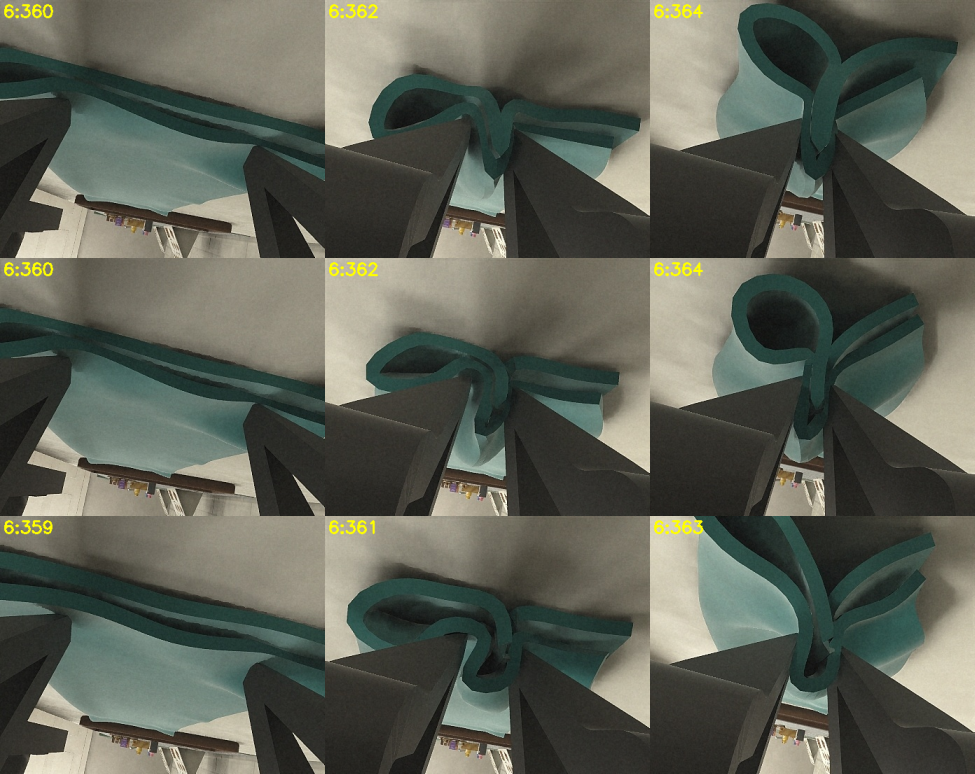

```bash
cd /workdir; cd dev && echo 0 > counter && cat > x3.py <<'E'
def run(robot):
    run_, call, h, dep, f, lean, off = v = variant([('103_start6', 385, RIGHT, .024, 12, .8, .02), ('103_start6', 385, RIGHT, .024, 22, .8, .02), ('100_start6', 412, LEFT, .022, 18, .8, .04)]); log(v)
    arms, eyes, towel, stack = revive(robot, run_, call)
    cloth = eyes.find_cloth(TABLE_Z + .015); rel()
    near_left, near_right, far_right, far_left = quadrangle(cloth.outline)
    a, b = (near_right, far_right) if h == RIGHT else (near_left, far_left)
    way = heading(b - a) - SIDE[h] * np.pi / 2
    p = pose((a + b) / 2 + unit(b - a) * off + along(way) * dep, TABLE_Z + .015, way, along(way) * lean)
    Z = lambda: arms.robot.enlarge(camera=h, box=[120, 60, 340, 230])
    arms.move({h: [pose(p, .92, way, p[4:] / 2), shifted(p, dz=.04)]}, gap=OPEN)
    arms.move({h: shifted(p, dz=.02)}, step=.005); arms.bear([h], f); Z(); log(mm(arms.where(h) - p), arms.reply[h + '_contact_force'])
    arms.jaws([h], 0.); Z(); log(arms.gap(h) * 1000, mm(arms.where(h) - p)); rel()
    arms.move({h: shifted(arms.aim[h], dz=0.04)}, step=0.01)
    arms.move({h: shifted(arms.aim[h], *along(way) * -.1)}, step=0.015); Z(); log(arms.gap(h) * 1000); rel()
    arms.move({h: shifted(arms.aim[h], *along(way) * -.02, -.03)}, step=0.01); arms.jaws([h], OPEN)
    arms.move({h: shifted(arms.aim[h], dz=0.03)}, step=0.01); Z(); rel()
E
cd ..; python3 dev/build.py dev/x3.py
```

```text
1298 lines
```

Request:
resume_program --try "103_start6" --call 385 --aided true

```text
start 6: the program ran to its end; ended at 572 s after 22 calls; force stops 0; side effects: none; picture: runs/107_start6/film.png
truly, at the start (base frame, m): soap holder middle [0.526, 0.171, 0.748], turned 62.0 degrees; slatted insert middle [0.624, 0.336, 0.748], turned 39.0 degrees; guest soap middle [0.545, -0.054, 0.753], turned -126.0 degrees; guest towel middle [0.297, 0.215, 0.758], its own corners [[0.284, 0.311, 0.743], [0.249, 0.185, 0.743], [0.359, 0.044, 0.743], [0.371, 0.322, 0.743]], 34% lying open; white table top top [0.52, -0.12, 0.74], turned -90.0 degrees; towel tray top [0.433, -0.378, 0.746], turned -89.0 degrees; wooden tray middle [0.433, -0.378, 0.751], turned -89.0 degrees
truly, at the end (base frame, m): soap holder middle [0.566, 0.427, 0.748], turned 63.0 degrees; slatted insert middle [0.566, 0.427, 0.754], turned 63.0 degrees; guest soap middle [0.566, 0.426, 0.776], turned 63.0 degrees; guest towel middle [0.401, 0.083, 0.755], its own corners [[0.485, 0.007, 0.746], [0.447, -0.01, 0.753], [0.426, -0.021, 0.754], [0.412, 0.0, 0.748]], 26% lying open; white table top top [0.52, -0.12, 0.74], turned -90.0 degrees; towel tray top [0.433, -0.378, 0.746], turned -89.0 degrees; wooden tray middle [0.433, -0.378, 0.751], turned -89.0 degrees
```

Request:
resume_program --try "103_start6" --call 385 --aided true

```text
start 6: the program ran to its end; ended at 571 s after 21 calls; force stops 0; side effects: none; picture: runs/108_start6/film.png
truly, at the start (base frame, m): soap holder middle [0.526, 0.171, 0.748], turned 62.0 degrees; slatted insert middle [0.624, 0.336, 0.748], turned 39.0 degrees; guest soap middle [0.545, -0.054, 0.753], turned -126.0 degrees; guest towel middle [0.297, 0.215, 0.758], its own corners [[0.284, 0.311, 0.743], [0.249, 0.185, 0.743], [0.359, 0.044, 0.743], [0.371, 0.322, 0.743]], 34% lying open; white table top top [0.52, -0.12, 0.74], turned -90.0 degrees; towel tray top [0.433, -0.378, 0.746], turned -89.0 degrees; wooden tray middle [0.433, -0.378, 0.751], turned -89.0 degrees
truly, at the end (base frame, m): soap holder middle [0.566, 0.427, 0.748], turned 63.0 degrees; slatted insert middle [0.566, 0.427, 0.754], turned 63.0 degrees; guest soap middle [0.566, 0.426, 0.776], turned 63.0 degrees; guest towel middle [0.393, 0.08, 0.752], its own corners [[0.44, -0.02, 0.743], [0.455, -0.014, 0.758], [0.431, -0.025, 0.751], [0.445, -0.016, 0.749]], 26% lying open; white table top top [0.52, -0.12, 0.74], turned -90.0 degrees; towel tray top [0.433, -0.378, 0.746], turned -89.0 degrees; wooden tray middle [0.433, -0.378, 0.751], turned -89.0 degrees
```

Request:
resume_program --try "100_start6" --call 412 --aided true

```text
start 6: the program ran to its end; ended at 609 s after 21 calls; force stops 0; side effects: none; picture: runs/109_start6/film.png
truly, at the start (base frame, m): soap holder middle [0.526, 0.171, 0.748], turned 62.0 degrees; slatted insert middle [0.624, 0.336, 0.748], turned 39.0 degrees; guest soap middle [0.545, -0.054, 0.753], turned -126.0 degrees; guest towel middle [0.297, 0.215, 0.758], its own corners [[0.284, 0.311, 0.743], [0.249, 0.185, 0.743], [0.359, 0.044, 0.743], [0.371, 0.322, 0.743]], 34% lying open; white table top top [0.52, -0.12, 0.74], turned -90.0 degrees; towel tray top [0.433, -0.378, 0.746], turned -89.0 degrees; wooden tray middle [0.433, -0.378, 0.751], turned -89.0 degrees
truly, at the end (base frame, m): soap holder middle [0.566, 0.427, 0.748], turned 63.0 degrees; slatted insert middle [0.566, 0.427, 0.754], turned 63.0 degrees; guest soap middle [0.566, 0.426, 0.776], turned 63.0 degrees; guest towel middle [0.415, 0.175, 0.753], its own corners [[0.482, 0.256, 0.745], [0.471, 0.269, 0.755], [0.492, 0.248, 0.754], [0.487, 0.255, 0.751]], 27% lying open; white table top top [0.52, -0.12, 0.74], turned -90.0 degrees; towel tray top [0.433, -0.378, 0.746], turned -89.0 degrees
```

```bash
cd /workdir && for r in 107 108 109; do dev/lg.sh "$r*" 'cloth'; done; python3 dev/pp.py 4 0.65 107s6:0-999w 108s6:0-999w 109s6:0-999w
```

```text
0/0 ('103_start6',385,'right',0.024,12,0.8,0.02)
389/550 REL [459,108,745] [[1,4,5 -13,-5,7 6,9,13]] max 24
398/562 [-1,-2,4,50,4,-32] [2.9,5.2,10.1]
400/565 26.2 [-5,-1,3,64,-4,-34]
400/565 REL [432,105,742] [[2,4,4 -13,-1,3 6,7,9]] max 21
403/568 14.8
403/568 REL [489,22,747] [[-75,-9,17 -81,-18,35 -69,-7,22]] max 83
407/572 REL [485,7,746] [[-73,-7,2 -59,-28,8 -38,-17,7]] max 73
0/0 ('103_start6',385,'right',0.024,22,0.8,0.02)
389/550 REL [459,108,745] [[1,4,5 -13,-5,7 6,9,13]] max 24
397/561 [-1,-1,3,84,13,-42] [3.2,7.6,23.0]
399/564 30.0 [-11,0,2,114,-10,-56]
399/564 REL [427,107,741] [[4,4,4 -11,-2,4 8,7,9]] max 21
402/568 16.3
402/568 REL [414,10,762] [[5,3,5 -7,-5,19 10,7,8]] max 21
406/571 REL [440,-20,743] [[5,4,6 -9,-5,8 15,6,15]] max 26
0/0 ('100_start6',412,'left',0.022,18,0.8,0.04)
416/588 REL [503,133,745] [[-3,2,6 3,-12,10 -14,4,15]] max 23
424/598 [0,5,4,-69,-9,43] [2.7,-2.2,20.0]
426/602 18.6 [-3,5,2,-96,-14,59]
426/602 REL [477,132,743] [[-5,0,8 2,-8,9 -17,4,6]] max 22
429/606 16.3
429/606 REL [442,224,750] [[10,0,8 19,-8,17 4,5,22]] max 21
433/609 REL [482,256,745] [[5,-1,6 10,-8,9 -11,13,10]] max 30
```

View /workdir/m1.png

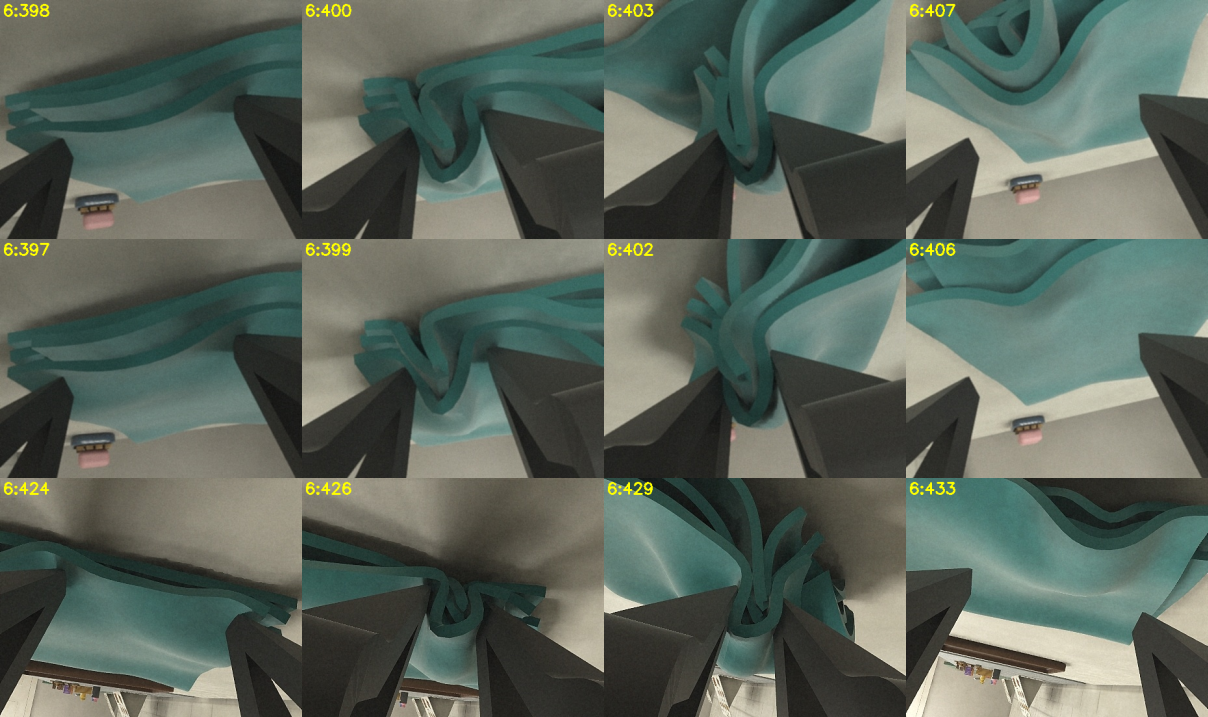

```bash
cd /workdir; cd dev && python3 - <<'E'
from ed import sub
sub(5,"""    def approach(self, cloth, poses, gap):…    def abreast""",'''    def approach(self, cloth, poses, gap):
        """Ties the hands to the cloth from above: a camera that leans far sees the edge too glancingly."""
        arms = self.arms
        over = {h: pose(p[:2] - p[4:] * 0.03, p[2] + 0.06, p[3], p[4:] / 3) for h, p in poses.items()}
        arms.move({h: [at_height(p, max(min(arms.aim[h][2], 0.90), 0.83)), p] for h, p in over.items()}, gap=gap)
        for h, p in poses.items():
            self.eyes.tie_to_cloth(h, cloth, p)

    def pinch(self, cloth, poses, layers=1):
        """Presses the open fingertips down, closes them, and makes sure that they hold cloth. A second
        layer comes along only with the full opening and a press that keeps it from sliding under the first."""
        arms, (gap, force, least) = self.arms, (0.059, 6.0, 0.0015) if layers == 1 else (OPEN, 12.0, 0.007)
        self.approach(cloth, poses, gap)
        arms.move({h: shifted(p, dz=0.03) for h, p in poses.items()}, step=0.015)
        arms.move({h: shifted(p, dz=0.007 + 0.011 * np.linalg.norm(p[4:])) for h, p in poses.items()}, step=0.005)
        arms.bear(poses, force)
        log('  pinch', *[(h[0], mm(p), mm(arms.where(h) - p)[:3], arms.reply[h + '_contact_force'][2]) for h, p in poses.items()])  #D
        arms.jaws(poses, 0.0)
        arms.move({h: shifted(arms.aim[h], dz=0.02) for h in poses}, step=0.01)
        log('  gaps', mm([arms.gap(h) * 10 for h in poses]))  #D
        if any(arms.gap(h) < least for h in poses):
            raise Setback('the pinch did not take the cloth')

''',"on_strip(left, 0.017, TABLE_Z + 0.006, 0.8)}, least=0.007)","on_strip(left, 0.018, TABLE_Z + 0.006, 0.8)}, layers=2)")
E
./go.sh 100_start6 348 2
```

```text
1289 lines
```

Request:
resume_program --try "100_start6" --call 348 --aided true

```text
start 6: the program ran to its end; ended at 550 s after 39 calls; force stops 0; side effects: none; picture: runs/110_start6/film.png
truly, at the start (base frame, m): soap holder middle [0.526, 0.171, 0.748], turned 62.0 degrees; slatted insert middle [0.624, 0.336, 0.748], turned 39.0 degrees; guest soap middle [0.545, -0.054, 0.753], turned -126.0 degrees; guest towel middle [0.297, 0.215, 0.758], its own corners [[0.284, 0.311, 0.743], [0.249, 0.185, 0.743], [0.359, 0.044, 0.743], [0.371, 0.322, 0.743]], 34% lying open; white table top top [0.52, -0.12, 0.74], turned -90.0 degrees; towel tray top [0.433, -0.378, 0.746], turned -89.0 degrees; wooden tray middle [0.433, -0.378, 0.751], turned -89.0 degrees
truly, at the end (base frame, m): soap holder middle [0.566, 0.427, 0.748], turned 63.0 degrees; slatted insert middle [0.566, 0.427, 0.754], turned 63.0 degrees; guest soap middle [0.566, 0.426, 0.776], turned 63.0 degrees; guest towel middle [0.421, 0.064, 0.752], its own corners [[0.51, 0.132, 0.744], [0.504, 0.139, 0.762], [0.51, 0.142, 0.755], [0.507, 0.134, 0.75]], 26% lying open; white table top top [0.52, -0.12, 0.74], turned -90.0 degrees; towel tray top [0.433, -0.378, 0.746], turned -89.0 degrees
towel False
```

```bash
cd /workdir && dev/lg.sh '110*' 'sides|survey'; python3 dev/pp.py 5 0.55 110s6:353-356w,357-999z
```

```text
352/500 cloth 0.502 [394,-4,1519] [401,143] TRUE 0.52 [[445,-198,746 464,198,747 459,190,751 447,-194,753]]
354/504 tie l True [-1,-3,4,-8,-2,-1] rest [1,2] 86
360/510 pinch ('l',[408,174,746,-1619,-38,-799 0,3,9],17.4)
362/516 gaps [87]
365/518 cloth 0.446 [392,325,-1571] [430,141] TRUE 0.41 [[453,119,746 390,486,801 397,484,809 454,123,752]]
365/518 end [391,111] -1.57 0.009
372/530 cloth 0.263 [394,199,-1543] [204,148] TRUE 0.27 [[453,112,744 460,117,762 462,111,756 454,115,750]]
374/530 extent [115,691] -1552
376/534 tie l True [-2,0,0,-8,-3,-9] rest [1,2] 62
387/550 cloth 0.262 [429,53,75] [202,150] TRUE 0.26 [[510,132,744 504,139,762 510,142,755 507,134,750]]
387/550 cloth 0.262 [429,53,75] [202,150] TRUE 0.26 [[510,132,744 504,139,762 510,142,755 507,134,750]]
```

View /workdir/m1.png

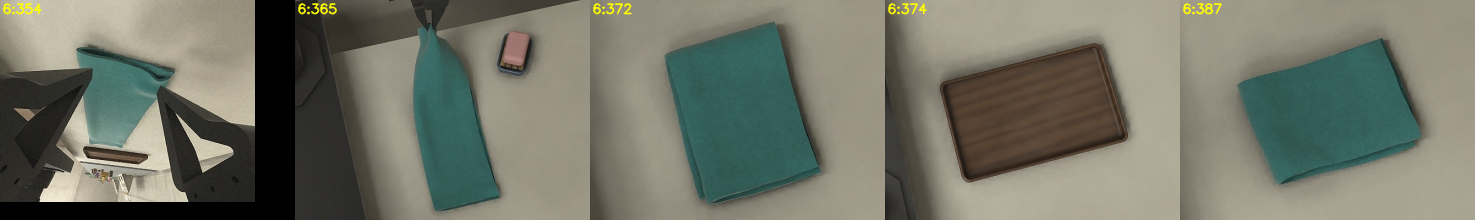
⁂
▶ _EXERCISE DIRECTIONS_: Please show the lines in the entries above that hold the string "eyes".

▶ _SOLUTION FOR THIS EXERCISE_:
    arms, eyes, towel, stack = revive(robot, run_, call)
    cloth = eyes.find_cloth(TABLE_Z + .015); rel()
            self.eyes.tie_to_cloth(h, cloth, p)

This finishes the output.